Pink
- Type: Free-to-air radio station and television channel
- Country: Serbia
- Availability: Serbia
- Market share: 16.9% (2021)
- Headquarters: Belgrade, Serbia
- Owner: Pink Media Group
- Parent: Pink International Company
- Launch date: Radio: 24 December 1993; 32 years ago; Television: 16 September 1994; 31 years ago;
- Picture format: 1080i (HDTV)
- Affiliations: Pink BH; Pink M; Pink Family; Pink Soap; Pink Kids; Pink Super Kids; Pink Reality; Pink Action;
- Official website: www.pink.rs www.rtvpink.com
- Language: Serbian

= Pink (Serbia) =

Media company in Serbia

Pink is a private-owned national brand of radio stations and TV channels in Serbia. It is the flagship brand of the Belgrade-based Pink Media Group, which is owned by Zoran Drašković and Željko Mitrović.

==History==
TV Pink was founded by media mogul Željko Mitrović and launched on 16 September 1994. It has used the splat as the basis of its logo from the beginning, with the wordmark being initially set in the Cartoon Bold font.

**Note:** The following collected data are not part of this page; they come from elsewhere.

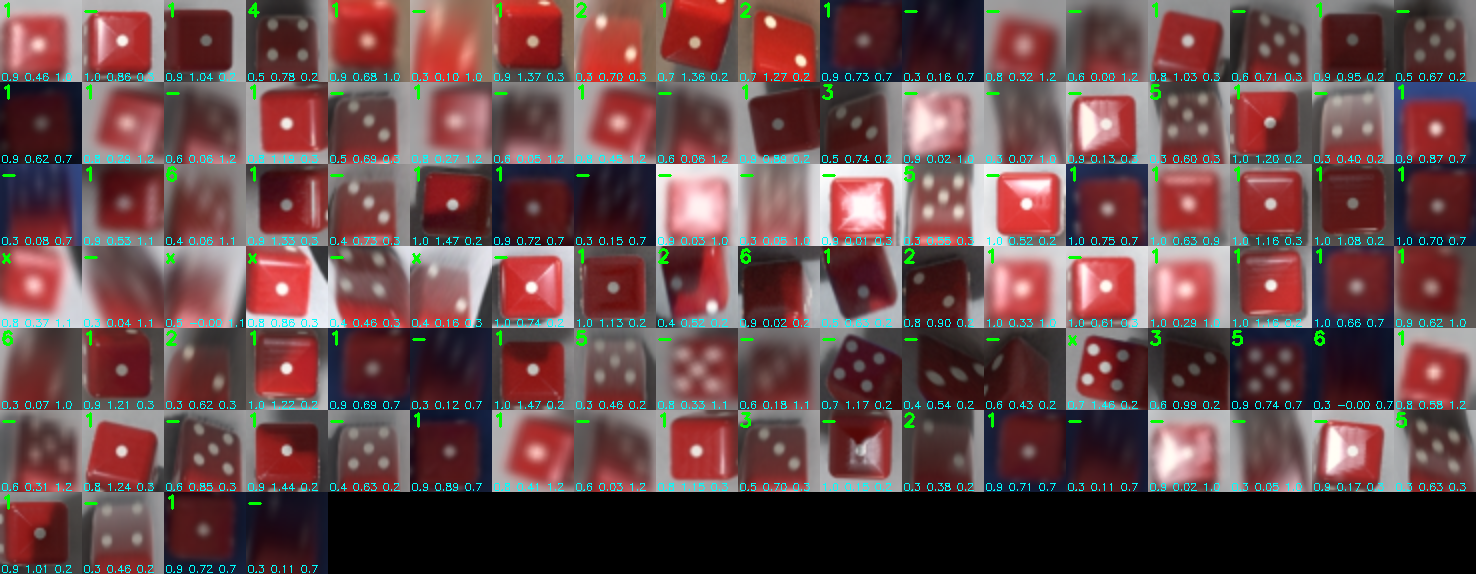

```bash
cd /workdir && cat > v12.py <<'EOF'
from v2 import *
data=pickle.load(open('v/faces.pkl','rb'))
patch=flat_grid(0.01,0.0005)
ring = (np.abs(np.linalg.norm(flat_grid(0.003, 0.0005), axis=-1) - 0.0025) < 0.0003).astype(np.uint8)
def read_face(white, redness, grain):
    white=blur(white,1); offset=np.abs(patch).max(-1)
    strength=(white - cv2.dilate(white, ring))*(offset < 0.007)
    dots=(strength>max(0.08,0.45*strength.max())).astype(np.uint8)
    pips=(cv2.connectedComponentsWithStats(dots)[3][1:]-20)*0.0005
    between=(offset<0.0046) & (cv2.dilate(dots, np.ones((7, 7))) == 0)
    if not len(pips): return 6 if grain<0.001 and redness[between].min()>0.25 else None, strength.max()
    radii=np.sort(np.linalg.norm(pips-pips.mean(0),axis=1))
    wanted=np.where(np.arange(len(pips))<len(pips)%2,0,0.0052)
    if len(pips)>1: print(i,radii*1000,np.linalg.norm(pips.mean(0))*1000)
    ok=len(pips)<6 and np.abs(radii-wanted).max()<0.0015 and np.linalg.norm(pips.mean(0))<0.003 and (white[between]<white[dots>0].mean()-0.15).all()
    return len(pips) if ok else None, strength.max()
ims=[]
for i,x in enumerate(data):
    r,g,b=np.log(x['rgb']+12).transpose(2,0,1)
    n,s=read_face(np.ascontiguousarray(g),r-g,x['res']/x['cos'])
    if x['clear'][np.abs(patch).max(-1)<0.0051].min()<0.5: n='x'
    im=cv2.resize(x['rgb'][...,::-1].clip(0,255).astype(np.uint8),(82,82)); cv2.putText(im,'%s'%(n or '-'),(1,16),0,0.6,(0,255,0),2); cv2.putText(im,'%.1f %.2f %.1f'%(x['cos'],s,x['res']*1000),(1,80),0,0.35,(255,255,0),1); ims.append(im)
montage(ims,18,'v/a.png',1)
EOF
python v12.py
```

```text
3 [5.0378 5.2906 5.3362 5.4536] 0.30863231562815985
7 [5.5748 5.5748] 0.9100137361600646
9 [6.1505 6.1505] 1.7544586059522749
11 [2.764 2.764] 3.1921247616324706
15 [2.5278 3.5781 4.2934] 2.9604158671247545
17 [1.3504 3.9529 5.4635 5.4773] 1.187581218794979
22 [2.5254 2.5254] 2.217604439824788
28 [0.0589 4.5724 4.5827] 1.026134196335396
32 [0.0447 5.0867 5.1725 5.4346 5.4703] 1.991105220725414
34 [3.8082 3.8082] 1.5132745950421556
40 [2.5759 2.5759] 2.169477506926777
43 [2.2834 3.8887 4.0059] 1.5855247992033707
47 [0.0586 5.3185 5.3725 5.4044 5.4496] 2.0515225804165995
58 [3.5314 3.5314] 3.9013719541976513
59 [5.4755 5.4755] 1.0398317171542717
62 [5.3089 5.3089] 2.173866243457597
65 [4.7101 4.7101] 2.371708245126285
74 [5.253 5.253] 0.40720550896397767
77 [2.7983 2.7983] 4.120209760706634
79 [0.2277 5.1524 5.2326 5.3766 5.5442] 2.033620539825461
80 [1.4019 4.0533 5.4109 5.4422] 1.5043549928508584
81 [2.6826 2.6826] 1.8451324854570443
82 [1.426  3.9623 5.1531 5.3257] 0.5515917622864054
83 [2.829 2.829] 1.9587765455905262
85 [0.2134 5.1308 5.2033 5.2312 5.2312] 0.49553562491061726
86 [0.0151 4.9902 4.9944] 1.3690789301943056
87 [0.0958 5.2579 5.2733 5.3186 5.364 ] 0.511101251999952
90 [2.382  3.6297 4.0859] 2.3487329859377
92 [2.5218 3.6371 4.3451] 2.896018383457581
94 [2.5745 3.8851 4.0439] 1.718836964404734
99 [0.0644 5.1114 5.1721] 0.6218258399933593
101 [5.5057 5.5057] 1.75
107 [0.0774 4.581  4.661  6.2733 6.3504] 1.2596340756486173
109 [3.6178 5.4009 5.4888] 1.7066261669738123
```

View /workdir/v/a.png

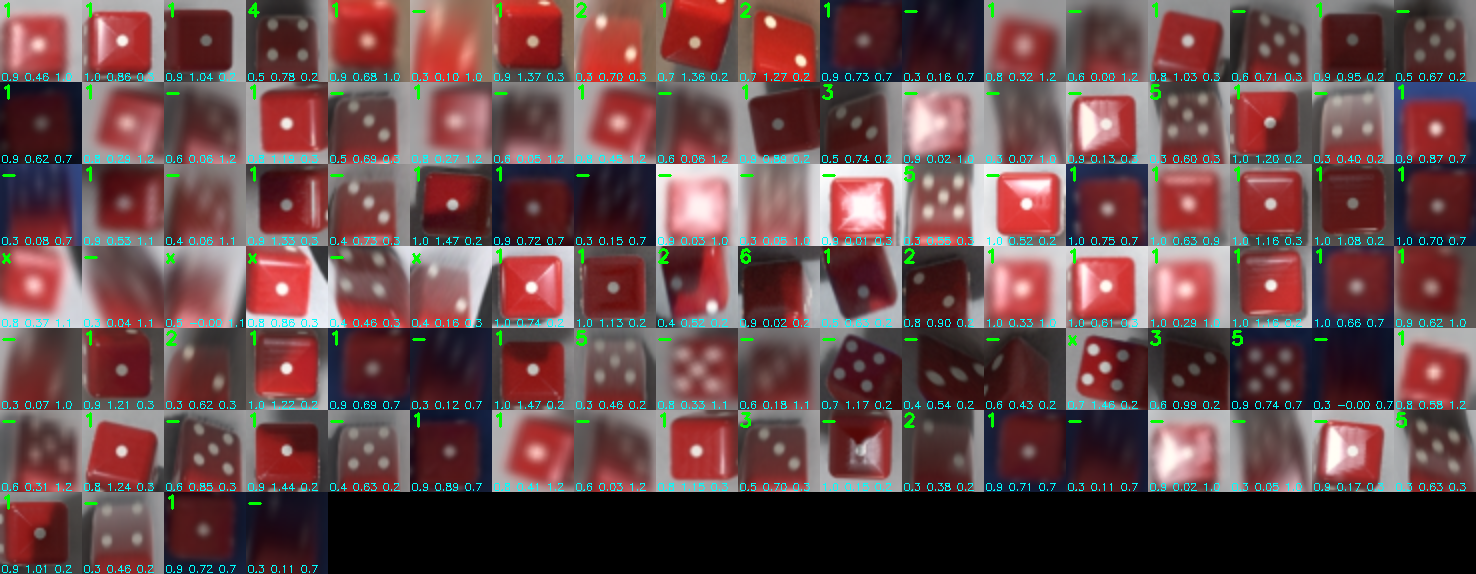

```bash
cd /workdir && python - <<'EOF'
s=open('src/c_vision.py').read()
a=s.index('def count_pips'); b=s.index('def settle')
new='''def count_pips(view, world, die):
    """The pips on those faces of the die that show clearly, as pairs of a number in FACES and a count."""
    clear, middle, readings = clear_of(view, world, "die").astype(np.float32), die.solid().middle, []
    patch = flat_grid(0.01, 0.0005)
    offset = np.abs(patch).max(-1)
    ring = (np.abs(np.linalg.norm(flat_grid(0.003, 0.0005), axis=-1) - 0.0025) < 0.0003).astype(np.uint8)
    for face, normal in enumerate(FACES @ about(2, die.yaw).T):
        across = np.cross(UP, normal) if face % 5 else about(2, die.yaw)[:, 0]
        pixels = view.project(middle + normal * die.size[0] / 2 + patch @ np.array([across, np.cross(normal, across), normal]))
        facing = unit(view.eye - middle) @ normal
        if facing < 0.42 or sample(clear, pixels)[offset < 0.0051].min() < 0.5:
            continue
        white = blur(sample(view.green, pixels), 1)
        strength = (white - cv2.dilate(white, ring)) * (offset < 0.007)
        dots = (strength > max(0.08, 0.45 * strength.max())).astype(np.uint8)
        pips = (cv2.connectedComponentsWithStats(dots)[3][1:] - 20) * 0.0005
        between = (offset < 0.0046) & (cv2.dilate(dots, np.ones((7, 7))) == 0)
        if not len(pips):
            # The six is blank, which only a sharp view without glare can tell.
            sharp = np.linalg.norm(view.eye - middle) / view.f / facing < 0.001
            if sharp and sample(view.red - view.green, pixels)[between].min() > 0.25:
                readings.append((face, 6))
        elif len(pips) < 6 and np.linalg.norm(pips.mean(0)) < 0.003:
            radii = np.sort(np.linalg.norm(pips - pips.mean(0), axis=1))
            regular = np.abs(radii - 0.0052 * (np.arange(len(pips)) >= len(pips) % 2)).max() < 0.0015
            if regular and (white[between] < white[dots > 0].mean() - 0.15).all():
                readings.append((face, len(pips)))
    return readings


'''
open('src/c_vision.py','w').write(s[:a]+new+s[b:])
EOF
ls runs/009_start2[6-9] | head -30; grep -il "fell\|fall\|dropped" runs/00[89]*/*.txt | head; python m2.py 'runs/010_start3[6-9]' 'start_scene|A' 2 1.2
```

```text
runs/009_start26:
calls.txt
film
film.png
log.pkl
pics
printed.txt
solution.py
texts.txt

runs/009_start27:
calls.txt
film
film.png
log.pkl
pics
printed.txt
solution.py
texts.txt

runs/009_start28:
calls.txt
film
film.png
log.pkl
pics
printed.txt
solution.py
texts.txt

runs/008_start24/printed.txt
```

Pink has more than 60 cable channels, ranging from Pink Kids and Pink Music to Pink Erotica.

During the 1990s, the station provided turbo-folk music along with political programming that reflected the nationalist ideals of the period. By the end of the decade, it had become the leading commercial television station in the country. It maintained close ties with the ruling regime of the time and until 21 April 1999, it broadcast its programme from the Ušće building, the same building as the premises of the Socialist Party of Serbia (SPS).

Originally registered as a trademark in August 2001, a new logo premiered on 12 February 2004 on-screen.

In 2009, it began broadcasting reality shows such as Big Brother.

A major change to the logo occurred in September 2012. Although the shape of the splat itself has remained, it gained a 3D effect and the wordmark became lowercase for the first time.

In 2018 Mitrović bought a 10% stake in Pink TV held by the company Direct Media, making him the sole owner of the channel. Pink International sold the national channels Pink BH in Bosnia and Herzegovina and Pink M in Montenegro to United Media.